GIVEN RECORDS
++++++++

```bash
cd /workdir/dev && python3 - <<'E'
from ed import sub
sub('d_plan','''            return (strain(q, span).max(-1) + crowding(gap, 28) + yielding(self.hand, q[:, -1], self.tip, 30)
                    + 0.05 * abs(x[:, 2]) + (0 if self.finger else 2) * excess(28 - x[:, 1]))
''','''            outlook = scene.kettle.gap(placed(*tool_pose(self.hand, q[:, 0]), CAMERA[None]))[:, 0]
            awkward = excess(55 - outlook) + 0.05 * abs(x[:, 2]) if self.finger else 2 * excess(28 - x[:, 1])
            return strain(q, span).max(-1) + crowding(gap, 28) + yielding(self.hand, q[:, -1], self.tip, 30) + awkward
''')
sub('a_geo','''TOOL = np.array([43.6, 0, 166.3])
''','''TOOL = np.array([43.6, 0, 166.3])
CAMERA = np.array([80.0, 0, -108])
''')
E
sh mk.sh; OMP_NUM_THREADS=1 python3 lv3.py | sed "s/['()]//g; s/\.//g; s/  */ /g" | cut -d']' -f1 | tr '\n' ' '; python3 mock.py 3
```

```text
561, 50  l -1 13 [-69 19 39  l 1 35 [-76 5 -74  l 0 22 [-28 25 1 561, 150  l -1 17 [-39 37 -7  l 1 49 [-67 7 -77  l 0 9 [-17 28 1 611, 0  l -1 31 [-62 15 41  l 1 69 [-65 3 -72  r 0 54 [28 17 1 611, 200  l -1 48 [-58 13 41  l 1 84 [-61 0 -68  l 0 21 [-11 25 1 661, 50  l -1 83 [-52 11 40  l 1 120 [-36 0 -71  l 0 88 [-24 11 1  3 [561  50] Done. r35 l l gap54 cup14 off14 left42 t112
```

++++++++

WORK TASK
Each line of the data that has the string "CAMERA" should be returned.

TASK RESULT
''','''            outlook = scene.kettle.gap(placed(*tool_pose(self.hand, q[:, 0]), CAMERA[None]))[:, 0]
CAMERA = np.array([80.0, 0, -108])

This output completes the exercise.